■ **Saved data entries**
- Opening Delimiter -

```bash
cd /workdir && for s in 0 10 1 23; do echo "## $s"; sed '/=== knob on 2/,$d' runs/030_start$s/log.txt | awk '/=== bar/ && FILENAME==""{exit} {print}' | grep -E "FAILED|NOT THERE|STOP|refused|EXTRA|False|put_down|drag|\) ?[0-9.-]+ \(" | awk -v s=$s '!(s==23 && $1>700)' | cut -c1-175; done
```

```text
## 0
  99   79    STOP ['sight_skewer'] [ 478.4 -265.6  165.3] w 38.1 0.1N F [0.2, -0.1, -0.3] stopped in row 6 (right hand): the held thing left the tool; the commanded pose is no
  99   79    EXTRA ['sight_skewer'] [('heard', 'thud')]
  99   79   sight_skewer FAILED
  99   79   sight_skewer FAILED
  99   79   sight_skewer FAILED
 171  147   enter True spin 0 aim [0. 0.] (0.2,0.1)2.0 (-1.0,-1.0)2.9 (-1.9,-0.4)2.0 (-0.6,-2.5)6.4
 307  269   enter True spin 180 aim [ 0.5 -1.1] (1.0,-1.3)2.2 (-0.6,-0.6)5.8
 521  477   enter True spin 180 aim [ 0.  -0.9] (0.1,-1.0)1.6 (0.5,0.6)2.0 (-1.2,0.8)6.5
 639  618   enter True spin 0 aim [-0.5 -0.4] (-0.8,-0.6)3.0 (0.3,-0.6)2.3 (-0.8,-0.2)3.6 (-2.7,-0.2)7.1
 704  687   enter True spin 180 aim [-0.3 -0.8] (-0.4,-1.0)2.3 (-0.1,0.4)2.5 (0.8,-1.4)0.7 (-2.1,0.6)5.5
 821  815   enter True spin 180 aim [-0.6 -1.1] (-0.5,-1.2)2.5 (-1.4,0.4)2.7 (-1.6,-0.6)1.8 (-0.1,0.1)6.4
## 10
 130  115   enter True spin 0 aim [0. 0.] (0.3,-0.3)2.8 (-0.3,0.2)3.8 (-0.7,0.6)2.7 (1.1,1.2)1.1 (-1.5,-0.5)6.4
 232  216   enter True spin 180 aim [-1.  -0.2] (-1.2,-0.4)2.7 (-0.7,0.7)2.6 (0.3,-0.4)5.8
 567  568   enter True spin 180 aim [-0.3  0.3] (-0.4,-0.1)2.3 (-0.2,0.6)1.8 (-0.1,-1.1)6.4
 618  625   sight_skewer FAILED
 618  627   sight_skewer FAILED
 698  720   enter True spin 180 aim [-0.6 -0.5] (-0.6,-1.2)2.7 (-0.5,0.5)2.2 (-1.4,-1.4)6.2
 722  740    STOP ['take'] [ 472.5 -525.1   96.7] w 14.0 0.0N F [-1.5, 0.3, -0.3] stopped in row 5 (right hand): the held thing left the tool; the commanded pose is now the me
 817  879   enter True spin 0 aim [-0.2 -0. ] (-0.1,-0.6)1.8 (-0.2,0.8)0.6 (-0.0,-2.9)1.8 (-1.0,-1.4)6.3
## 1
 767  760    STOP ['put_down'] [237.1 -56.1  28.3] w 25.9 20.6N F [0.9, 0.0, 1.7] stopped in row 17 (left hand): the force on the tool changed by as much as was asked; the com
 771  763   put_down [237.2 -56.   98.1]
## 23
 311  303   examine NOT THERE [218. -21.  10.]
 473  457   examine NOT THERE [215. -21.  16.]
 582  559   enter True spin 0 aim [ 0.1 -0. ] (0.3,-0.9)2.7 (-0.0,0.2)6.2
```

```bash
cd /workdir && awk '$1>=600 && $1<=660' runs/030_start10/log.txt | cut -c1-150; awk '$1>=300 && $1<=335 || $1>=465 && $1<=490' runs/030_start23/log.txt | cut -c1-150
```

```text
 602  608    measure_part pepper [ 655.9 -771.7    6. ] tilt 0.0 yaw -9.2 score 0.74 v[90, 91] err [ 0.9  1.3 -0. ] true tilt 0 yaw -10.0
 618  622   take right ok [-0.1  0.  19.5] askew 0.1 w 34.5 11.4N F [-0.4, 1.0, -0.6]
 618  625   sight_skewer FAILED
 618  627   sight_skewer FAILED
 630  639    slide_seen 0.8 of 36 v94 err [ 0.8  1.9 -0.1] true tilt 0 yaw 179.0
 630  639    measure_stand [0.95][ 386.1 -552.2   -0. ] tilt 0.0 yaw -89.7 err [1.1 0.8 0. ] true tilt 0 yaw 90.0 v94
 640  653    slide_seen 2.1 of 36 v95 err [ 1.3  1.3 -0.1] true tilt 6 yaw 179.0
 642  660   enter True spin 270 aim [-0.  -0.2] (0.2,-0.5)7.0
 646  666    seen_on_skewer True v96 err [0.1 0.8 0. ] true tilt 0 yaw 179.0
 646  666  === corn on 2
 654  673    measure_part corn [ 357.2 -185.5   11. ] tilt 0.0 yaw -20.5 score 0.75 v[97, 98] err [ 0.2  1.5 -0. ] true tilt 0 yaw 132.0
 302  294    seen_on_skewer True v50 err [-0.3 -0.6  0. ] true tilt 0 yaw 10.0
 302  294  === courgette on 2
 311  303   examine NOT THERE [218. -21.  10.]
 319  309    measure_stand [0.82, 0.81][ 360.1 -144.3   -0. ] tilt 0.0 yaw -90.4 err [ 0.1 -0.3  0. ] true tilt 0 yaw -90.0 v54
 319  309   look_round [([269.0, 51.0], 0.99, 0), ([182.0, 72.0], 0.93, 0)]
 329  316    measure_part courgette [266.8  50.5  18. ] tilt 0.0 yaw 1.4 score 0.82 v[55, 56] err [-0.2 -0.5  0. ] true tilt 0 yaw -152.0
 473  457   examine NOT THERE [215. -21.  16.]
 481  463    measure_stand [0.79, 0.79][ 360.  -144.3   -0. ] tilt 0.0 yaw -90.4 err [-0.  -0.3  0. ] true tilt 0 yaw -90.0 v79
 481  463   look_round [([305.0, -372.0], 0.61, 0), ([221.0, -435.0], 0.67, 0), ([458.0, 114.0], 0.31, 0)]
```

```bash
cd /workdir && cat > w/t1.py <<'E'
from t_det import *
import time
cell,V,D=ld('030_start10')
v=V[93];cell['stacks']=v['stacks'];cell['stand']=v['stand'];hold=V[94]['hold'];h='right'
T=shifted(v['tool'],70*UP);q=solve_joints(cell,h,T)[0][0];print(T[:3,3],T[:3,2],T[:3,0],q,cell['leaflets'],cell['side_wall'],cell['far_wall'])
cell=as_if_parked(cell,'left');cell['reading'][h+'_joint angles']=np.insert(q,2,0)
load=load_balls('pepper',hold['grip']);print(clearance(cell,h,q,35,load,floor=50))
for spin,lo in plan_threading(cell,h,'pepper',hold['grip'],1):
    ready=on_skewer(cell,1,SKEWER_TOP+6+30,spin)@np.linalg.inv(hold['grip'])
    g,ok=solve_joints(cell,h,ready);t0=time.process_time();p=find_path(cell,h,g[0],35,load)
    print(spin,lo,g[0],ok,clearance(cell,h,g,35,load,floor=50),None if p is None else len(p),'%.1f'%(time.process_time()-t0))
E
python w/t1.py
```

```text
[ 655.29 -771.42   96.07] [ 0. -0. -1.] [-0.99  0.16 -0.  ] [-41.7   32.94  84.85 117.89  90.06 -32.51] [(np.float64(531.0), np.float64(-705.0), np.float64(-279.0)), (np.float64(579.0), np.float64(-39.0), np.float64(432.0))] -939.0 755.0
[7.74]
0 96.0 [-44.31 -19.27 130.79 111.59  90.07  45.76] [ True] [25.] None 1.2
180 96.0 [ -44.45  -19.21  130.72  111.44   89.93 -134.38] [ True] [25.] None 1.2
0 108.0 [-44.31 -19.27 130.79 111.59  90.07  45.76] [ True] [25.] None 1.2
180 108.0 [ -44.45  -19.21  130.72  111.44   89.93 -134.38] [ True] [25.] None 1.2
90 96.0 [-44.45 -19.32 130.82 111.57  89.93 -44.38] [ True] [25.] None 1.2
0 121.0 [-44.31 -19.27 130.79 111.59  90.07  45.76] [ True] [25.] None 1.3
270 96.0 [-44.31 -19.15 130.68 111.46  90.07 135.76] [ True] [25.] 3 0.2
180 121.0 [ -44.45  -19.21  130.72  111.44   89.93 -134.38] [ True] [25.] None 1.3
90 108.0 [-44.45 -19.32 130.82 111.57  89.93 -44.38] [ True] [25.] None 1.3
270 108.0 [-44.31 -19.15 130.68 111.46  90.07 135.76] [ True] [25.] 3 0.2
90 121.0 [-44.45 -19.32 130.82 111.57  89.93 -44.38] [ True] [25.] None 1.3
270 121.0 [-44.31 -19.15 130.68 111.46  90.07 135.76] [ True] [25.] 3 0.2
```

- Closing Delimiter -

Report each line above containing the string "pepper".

 602  608    measure_part pepper [ 655.9 -771.7    6. ] tilt 0.0 yaw -9.2 score 0.74 v[90, 91] err [ 0.9  1.3 -0. ] true tilt 0 yaw -10.0
load=load_balls('pepper',hold['grip']);print(clearance(cell,h,q,35,load,floor=50))
for spin,lo in plan_threading(cell,h,'pepper',hold['grip'],1):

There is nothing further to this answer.